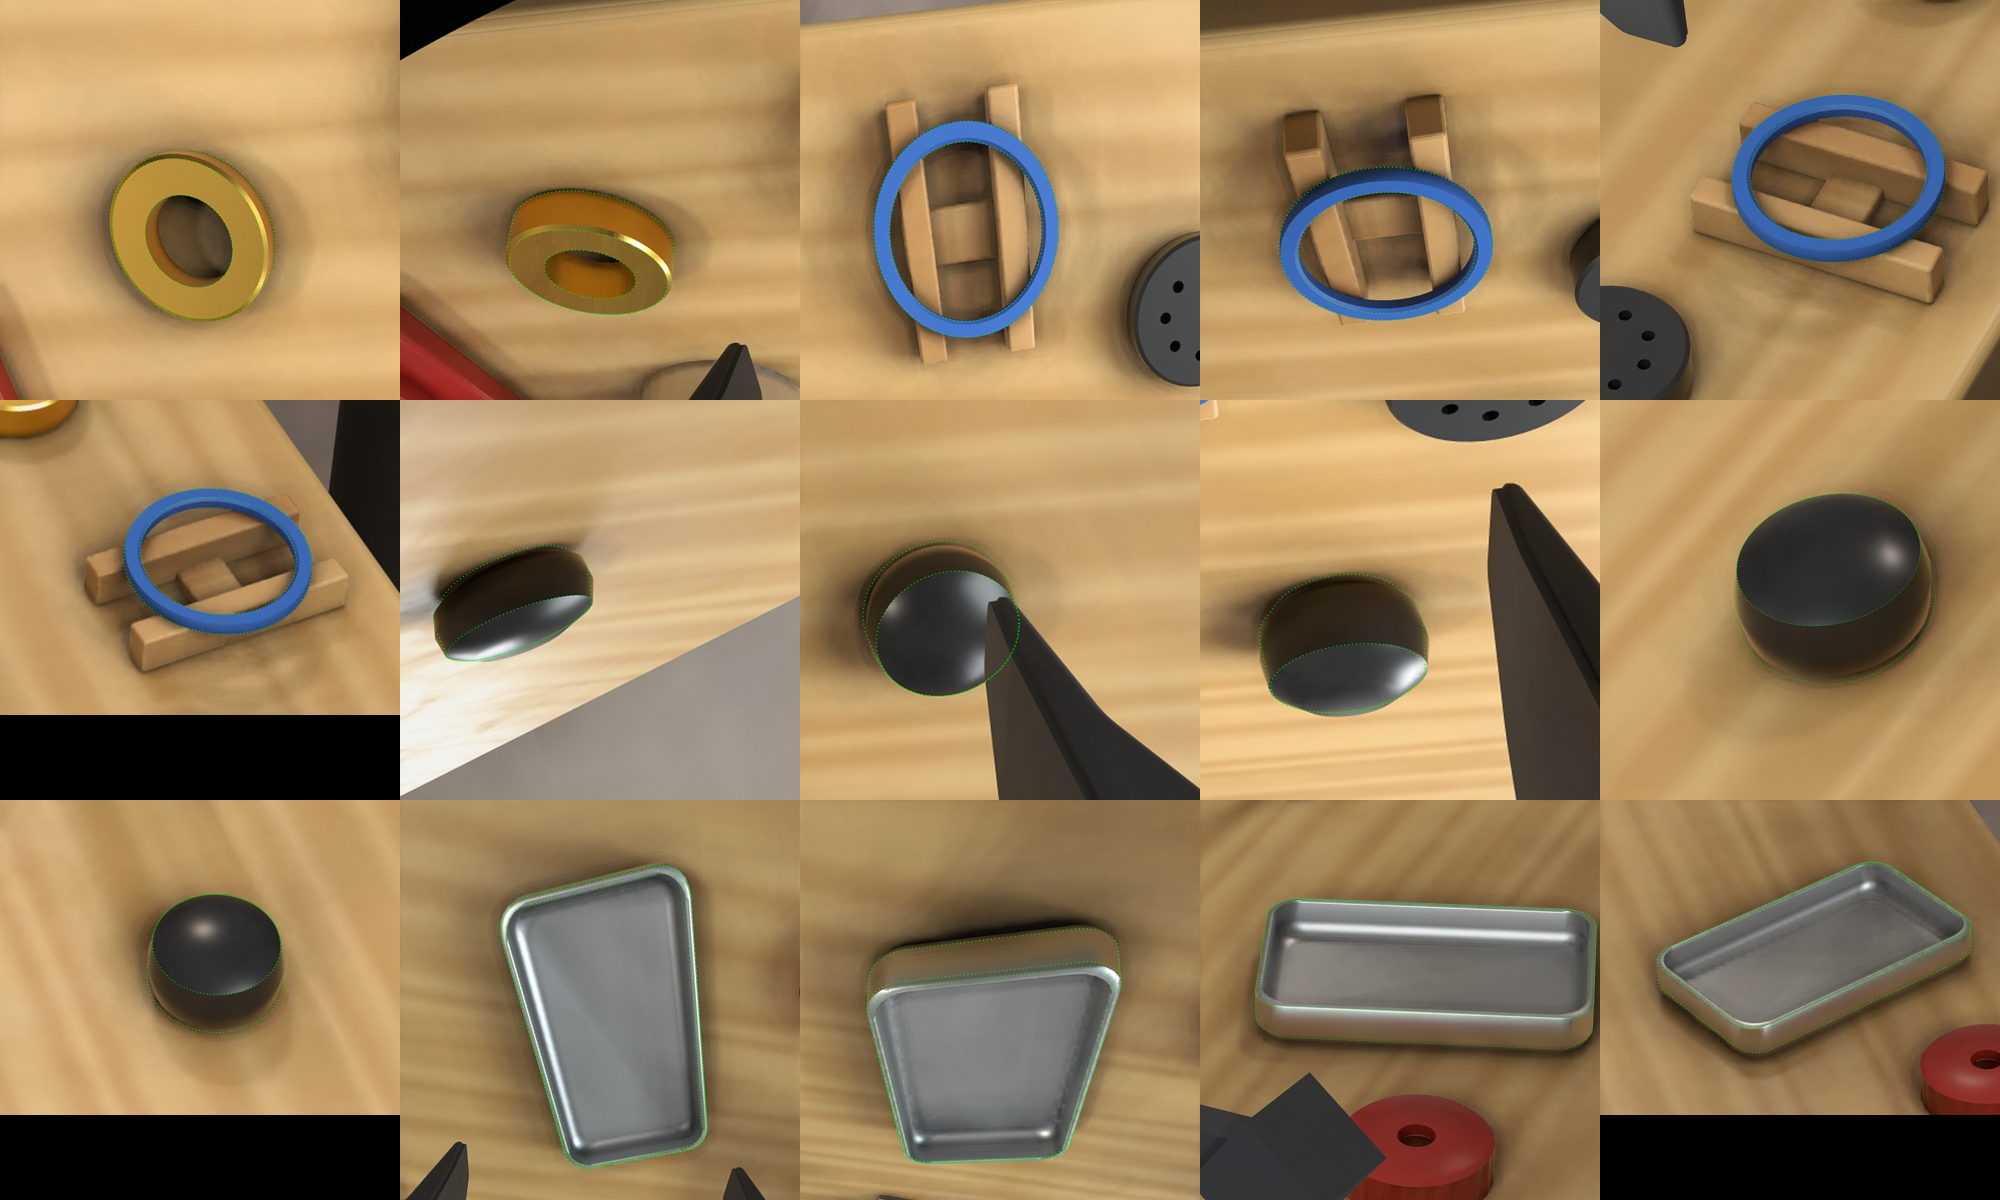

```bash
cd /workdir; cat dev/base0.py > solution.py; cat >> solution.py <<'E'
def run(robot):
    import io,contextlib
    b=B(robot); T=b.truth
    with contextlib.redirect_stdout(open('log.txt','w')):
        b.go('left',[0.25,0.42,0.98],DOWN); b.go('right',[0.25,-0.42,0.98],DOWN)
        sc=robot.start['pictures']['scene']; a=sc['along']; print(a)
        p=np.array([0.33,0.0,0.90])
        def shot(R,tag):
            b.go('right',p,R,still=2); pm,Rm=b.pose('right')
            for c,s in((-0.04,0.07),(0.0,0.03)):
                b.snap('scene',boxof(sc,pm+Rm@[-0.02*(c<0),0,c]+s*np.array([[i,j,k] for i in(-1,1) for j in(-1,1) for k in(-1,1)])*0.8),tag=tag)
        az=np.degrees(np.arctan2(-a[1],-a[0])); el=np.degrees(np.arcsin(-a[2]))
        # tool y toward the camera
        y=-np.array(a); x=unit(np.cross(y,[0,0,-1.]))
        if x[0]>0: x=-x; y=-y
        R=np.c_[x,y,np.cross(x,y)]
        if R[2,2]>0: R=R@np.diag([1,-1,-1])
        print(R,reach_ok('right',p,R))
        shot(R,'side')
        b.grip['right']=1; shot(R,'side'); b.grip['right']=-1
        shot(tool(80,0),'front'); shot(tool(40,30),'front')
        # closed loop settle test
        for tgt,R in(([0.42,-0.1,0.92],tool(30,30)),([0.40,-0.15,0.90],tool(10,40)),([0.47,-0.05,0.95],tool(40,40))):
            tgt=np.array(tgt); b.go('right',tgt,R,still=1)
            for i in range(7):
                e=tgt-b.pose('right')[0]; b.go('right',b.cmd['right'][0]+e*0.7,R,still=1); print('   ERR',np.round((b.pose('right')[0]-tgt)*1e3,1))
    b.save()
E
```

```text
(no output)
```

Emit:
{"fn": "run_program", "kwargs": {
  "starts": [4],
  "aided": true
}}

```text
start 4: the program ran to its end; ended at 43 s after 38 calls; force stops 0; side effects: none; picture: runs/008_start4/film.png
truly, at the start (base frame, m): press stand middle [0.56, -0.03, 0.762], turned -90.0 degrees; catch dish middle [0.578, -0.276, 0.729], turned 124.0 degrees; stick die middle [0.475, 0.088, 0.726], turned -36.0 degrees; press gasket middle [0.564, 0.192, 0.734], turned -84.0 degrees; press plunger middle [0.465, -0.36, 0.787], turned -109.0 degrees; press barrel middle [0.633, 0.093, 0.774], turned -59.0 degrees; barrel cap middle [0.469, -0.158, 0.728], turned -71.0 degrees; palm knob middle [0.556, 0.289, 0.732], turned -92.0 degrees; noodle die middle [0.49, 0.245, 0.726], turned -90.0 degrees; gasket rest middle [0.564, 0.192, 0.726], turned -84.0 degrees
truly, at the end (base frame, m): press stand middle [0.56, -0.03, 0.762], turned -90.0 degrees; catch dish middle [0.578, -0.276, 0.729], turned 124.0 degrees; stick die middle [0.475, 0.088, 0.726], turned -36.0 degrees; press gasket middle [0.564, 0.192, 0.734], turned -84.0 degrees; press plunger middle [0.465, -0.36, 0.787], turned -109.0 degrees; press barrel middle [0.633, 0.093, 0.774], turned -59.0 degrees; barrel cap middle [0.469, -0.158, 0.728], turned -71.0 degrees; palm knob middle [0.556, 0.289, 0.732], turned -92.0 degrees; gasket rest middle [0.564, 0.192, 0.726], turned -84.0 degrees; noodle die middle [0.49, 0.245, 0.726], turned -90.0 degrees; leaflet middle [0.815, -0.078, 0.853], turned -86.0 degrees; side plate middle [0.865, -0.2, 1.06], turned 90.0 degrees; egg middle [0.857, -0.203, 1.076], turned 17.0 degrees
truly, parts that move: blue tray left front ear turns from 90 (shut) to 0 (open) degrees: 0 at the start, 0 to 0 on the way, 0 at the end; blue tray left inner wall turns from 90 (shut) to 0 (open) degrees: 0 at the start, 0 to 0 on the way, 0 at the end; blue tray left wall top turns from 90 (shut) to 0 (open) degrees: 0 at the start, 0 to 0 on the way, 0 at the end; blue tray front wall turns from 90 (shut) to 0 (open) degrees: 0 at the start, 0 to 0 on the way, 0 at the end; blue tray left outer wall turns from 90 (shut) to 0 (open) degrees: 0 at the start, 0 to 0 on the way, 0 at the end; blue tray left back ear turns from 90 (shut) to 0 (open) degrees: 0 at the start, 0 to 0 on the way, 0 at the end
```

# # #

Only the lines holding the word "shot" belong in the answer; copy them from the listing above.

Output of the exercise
        def shot(R,tag):
        shot(R,'side')
        b.grip['right']=1; shot(R,'side'); b.grip['right']=-1
        shot(tool(80,0),'front'); shot(tool(40,30),'front')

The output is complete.